It is often necessary to compile one's bibliography. For example to apply for a grant or a job. One approach is to keep a text file and update it as you publish. However, unstructured data is a pain to update when you fall behind, and you anyway already have your publications in your bibliography database. Is there a quick and simple way to generate a publication list?
For those using BibDesk to manage their bibliography, the answer is Jürgen Spitzmüller's biblatex-publist package. It generates correct citations leaving out your name, sorts them by date, and allows grouping by publication type.

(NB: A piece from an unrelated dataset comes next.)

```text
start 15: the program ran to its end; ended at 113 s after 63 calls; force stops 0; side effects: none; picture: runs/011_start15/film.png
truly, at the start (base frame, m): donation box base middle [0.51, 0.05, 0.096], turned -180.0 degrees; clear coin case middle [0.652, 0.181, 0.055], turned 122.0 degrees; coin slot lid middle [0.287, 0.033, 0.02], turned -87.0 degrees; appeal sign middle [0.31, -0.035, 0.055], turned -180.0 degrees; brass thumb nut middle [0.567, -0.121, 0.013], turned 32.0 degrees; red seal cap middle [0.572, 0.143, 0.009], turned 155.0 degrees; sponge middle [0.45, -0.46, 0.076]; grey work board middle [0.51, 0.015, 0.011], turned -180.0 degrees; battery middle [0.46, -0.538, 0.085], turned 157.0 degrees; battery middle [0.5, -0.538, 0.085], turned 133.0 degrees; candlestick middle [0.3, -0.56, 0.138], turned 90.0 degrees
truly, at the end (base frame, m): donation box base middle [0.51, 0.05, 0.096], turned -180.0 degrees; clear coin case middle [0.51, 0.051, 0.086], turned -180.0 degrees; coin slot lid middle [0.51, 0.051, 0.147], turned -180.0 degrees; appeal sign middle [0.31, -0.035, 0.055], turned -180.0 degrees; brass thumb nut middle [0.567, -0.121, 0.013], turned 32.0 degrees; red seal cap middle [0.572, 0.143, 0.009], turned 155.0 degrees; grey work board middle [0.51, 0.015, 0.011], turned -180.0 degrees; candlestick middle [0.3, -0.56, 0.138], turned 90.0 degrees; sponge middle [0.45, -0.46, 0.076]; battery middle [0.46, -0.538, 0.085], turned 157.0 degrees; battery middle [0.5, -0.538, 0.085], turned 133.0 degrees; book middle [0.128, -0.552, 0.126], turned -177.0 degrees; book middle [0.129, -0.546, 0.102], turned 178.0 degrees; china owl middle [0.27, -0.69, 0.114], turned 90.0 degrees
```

In the preamble you just add three items:
\usepackage[bibstyle=publist]{biblatex}
\omitname[your first name]{your last name}
\addbibresource{biblio.bib}
In the document part you just add a block like below for each publication type:
\section{Patents}
\begin{refsection}[biblio]
\nocite{*}
\printbibliography[heading=none, filter=mine, type=patent]
\end{refsection}
The citation result will look like this when set into type:
Aug. 2006 (with Audrius J. Budrys). “Multi-component iconic representation of file characteristics”. 7,086,011. Hewlett-Packard Development Company.
If you are still using BibTeX, this is a good time to update your engine. BibTeX has been obsolete for many years and is no longer used these days. People now use biblatex, and publist is just a style file for biblatex. Actually, biblatex still uses BibTeX, so you want to switch your engine to Biber.
The make the switch, in the TexShop preferences go in the Engine tab and replace the BibTeX engine bibtex with biber. It may be necessary to run the TeX Live utility to update all the packages, as there has been a bug fix in the last week.
Extra tip: Option-Go to the folder ∼/Library/TeXShop/Engines/Inactive/Latexmk/ where you find the file Latexmk For TeXShop.pdf with the instructions on how to typeset your documents with a single mouse click.